6. Lavishes you with praise, acceptance, and understanding when you are “good” and “pushes” you away when you are “bad.”
7. Is apparently fixated on the use of titles like reverend, pastor, elder and cannot appear to relax in the company of “ordinary” mortals. The issue is not in the use of legitimate titles (or robes or religious garb) – it is that identity seems impossible without the titles or the trappings.
8. Leaves a trail of cut-off relationships. Usually in the trail are those who refuse to bow, to submit, to stand in awe of, to be thoroughly entranced by, the will of the pastor, the leader or the friend. Always regard with suspicion or caution leaders who are cut off or alienated from members of their family, especially their parents.
9. Lives from a “for me/or against me,” “black/white,” “all/or nothing” platform of “relationships.”

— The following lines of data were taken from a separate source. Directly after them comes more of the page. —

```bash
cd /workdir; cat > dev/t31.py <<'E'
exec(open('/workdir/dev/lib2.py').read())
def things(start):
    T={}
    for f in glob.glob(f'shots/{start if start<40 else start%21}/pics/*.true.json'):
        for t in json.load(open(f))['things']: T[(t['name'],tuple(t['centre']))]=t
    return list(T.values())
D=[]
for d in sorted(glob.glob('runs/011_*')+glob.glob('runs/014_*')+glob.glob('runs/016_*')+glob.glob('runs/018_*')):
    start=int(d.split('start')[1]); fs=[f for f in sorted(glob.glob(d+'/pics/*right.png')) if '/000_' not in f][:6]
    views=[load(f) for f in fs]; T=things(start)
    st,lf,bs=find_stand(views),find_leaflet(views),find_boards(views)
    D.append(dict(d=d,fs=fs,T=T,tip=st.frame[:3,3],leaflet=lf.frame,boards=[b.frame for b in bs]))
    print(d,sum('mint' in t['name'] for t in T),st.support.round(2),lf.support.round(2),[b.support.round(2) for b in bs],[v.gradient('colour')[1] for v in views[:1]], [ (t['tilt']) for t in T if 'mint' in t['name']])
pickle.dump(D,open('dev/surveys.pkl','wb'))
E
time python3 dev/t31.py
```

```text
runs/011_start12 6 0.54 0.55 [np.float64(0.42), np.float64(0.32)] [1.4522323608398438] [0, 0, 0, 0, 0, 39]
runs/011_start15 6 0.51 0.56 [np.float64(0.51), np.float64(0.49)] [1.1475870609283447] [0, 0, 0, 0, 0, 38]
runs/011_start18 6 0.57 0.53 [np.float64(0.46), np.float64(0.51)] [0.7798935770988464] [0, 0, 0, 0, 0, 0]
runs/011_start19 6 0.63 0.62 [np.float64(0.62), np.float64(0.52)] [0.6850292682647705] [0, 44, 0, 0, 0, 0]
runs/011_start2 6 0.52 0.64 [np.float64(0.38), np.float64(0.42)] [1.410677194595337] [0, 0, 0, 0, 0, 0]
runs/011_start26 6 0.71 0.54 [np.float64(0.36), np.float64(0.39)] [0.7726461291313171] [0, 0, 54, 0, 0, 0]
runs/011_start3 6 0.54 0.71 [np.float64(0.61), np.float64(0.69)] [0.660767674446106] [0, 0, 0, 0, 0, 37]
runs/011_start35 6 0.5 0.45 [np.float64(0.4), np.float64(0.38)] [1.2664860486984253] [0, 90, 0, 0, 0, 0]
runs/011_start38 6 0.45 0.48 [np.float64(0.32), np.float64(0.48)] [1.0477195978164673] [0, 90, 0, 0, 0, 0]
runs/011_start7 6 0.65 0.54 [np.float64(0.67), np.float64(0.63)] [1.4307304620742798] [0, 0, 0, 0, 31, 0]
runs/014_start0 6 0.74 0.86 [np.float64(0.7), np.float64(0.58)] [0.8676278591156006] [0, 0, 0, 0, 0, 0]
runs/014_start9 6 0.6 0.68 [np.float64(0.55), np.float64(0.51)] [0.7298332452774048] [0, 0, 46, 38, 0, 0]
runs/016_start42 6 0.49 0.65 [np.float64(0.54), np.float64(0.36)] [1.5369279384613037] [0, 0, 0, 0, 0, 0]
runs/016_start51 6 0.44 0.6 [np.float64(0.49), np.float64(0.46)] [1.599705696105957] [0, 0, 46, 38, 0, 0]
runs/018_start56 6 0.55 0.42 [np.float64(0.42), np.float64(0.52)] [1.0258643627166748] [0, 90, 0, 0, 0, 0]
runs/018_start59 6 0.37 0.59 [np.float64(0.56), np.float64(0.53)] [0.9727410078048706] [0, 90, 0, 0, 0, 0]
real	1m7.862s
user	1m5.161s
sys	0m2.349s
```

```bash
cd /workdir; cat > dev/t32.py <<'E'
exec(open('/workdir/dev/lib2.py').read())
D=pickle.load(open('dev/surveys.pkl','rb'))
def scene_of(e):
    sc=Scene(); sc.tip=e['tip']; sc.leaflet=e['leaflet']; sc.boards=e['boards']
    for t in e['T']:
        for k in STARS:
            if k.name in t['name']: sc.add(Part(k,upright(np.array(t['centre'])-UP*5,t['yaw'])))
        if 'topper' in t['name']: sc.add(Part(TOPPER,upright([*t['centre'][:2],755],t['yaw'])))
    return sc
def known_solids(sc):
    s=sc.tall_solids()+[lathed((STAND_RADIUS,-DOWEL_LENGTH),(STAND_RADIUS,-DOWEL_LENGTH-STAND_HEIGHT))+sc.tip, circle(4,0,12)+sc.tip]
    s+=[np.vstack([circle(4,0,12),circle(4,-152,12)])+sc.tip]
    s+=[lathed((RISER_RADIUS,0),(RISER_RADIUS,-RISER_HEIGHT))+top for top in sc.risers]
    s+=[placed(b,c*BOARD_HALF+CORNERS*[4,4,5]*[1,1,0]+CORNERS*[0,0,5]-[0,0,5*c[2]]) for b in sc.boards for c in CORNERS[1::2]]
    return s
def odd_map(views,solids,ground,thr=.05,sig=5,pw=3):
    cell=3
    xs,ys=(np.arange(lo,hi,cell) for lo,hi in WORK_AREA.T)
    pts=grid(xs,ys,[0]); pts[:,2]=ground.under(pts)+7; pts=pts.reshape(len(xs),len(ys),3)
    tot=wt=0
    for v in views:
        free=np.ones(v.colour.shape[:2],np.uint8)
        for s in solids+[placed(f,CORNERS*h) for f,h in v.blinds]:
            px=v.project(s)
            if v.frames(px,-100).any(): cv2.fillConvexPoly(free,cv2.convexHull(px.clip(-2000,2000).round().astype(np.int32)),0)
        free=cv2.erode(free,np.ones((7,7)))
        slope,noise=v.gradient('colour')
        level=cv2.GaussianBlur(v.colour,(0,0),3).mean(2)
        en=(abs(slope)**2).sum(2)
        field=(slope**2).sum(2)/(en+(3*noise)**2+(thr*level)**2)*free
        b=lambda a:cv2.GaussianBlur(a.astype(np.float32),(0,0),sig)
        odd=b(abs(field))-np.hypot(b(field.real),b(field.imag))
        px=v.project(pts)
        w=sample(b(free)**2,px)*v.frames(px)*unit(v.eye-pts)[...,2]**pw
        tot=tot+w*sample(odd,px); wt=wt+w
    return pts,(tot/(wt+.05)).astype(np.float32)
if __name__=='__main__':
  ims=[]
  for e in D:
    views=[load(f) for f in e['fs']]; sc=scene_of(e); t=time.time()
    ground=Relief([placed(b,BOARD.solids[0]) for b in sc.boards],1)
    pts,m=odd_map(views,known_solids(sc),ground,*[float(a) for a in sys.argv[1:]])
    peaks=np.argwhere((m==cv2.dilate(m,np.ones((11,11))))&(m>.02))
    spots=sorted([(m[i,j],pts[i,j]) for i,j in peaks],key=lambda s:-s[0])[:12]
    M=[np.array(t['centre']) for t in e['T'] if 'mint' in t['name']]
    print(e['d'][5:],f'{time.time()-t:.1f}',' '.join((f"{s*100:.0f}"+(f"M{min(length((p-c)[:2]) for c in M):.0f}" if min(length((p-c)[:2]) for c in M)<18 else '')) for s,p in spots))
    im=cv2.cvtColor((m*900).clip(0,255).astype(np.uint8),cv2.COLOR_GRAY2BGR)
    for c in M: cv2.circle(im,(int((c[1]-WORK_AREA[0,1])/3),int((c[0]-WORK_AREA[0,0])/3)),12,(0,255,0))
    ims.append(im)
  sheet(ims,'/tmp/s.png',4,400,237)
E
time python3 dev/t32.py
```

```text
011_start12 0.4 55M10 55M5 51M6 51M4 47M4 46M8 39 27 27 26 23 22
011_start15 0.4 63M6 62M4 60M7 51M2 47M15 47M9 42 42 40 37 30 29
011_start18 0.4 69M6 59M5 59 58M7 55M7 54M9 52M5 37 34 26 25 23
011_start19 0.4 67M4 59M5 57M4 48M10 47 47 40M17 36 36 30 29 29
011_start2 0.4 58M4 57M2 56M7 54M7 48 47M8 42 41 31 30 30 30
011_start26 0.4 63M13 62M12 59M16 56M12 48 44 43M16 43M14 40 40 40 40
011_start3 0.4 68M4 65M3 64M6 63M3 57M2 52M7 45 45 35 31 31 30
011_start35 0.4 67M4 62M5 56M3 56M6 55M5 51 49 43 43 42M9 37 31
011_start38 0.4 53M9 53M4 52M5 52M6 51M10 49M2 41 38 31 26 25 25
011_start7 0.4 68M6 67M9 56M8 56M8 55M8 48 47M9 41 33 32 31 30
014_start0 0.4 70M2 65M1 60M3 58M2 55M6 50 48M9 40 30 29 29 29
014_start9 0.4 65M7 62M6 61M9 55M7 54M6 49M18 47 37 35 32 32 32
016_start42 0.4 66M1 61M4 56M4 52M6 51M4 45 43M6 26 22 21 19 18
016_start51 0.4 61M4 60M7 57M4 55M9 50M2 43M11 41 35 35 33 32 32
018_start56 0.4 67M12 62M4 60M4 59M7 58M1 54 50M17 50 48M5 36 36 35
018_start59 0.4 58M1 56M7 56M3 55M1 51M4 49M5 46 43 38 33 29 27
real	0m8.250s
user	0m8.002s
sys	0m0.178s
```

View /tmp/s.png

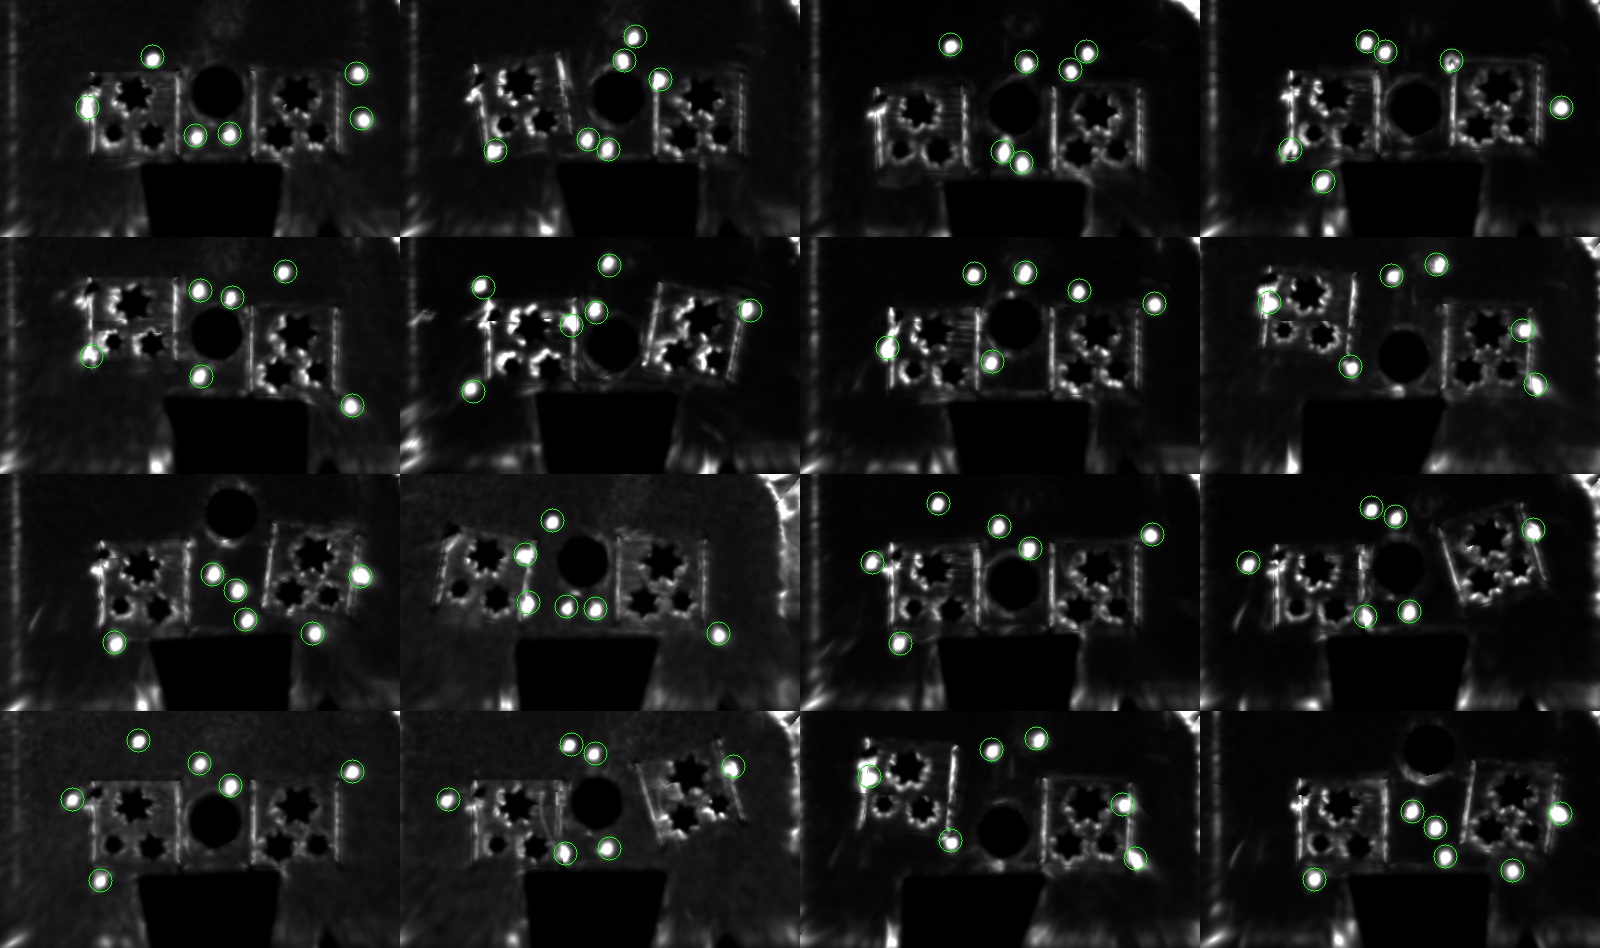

10. Genuinely sees God’s Call so zealously, so fervently that any signs of resistance are seen as the expressions of The Enemy or an enemy – thus, relationships are expedient (disposable) in the light of getting on with God’s work.
The perpetrators of abuse apparently fail to see that reconciliation, and forgiveness, “space,” and room to move, and room to respectfully disagree (boundaries, morality) are all part of the glorious work of the Gospel. Freedom begins with recognition. Recognition must result in action. Stand up to those who misuse their positions of leadership. Spiritual abuse serves the welfare or neither the perpetrator nor the victim – quite apart from the disservice it does to the church.
(This post is written in honor of “J” in Honolulu – I am sorry for all you had to endure.)